2. Fall in love. (Get really emotional, really fast.)
3. Put all your hopes and dreams on that person.
4. When it doesn't work, assume you've chosen the wrong person and go out and look for a new mate. Repeat. Over and over and over.
God's way goes like this:
1. Become the right person.
2. Walk in love, choosing to love someone no matter what (agape).
3. Put all of your hopes and dreams in God, knowing only he can fulfill you, not another (flawed) human being.
4. Start over at step one if it doesn't work out.
The reason Gottlieb's book reminds me of Ingram's is because it turns the focus more onto ourselves. God suggests we remove the plank from our own eye before removing the splinter from someone else's, and so it should be in love as well. The problem is, society teaches something very different. Taylor Swift sings, "Romeo, save me..." as though another person is going to come into our lives and make us whole. Where is the feminism in that? We are skewed in our belief that the knight-in-shining-armour will sweep us off our feet, but yet we will retain our autonomy. So many of us are dissatisfied with men who aren't "sensitive" enough and won't "listen to our feelings," but yet we want them to treat us as gender equals. Women will be women, and men will be men.

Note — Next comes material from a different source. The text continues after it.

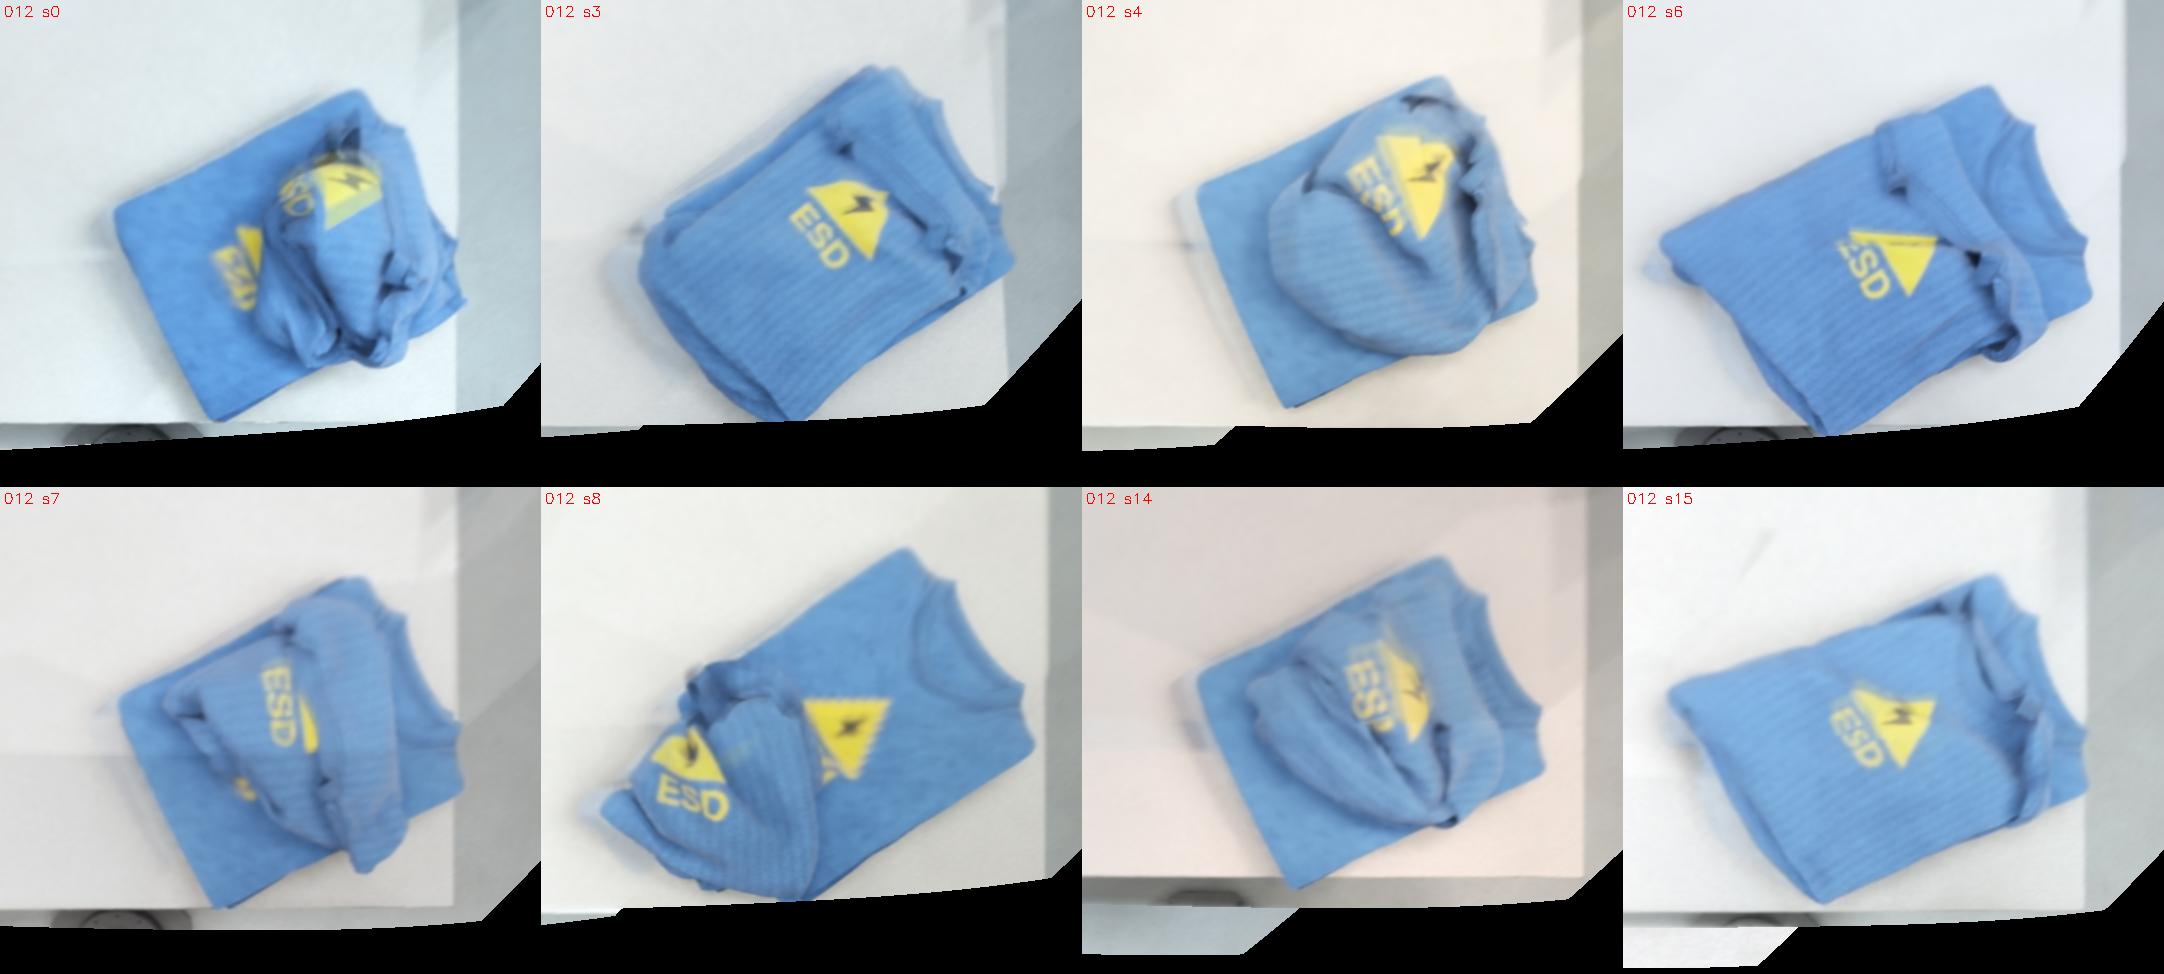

Maybe the reason marriages were more successful in centuries past was because there weren't any outside factors influencing people to think that maybe, just maybe, there was someone out there who was just a little bit better than their current spouse. (Men, this goes for you too because I know sometimes you get to thinking you could score an Angelina Jolie look-alike if you just. kept. looking.)
Maybe we're all just too caught up in the Hollywood formula, and we need to get back to our roots. Somewhere along the way, someone convinced us that perfect people exist. And, while we ourselves are not perfect, we deserve someone who is- and we should search until we die, if we have to, to find that person. Phew! Don't know about you, but that sounds exhausting. I'd rather spend my time on something more useful.
In fact, I'll start by removing shards of wood from my eye.